E comincia a gridare. A dispetto di molti che lo sgridano, perché taccia una volta per tutte, egli continua a gridare ancora più forte: non si vergogna, supera il rispetto umano, gestisce il suo imbarazzo, perché sa che l’incontro con Gesù è l’estrema possibilità da prendere al volo. La presenza degli altri è di inciampo a realizzare il suo desiderio di “vedere”, non è di incoraggiamento, nessuno lo aiuta, nessuno lo asseconda, ma tra il principio di speranza che adesso lo anima ancora di più e la vergogna di mostrarsi in tutta la sua fragilità, vince l’assoluta speranza in Gesù. Infatti, pur tra tanto umano vocio Gesù si porge all’ascolto, si ferma e fa sua la condizione di chi cerca un altro sguardo sulla sua vita.

Spesso anche noi, pur essendo discepoli sulla carta con il battesimo e la continua frequenza dei sacramenti, siamo di ostacolo alla crescita nella fede di chi ci sta intorno. Siamo sordi al loro grido di aiuto, a volte alto, a volte silenzioso. Ma Gesù segue un’altra via per arrivare al cuore di chi sembra lontano e aspetta; in quella via c’è ogni credente, c’è ognuno di noi.

Gesù non attua una chiamata diretta, ma si rivolge proprio a chi è tardo per capire la logica della Parola di Dio, lo responsabilizza, lo coinvolge fino a farlo diventare portatore d’invito: “Chiamatelo”.

Anche l’identità dei discepoli cambia: da intimatori di silenzio, a ponti di mediazione, a messaggeri di prescrittivi imperativi: “Alzati, ti chiama”. Bartimeo scatta in piedi, si libera del suo mantello, la sua unica sicurezza, ultimo orpello, segno del suo passato e ingombro per accogliere la pienezza del suo futuro, recupera il baricentro della sua fisicità, si ricentra e corre da Gesù. Ora a chiedere non è il cieco, che pure ha rovente bisogno, è Gesù stesso che capovolge il dialogo e gioca d’anticipo: “Che cosa vuoi che faccia”. La disponibilità di Gesù è al massimo e aperta in tutte le direzioni. Bartimeo coglie la solerzia della domanda e la concretizza in una precisa risposta: “Che io riabbia la vista”.

In quel “Va’, la tua fede ti ha salvato” sta tutta l’autorevole sicurezza di chi ha già esaudito la richiesta. Bartimeo lascia la sua posizione statica e si avvia ad assumere una vita dinamica verso l’incognita del discepolato. Nonostante il remare a vista futuro, non ha più bisogno del mantello in cui è raccolto tutto il suo passato di mendicante di elemosina per caso, di attenzioni per pietà, di affetti di passaggio. Ora si sente forte perché ha ritrovato tutto in Gesù.
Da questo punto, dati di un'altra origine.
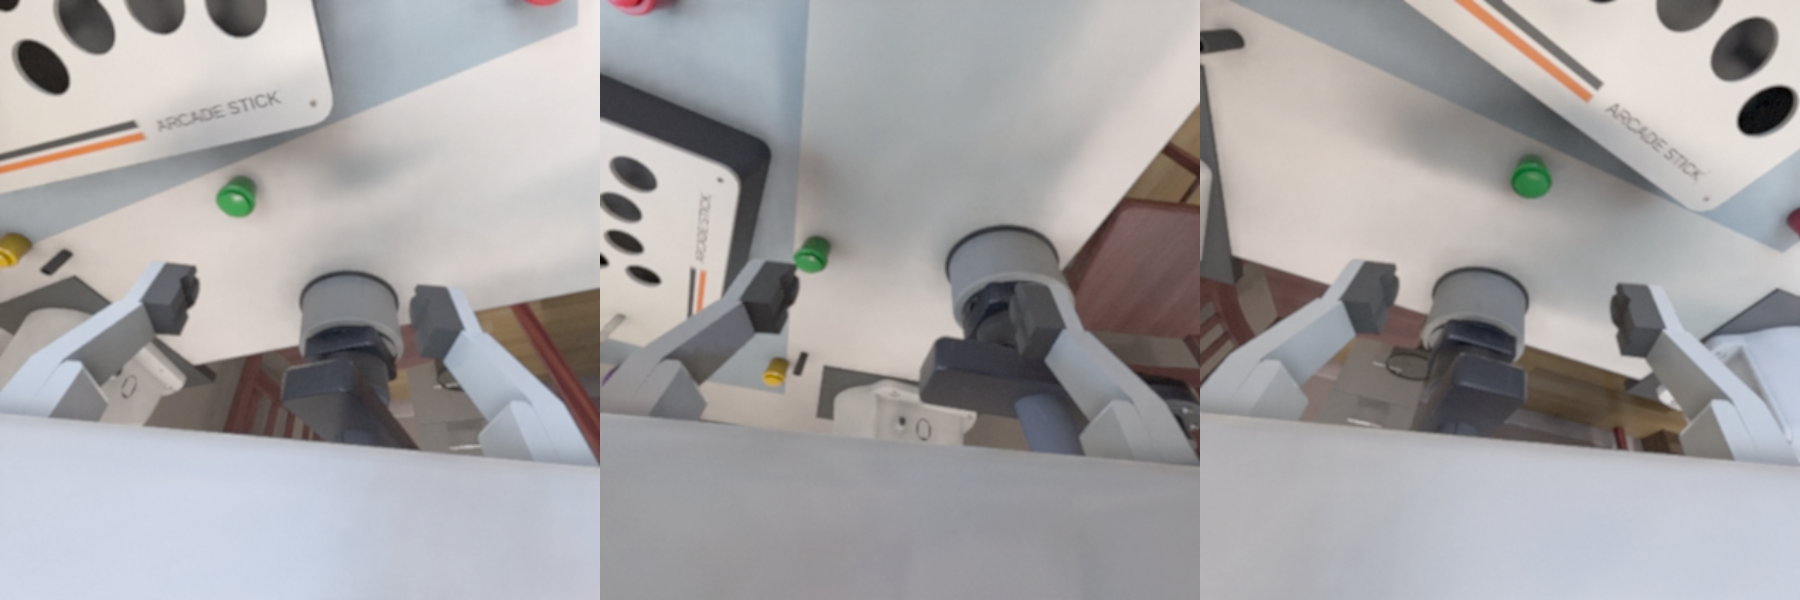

Anche noi che vediamo fisicamente abbiamo bisogno di difenderci dalla stessa capacità di vedere, per uscire dal buio della caverna in cui, come spesso ci insegnano i miti della storia, siamo inconsciamente ingabbiati in tante false apparenze che frastornano e deviano.

Tocca a noi essere di aiuto agli altri per cominciare da noi stessi a vedere la luce del sole che è Gesù Cristo.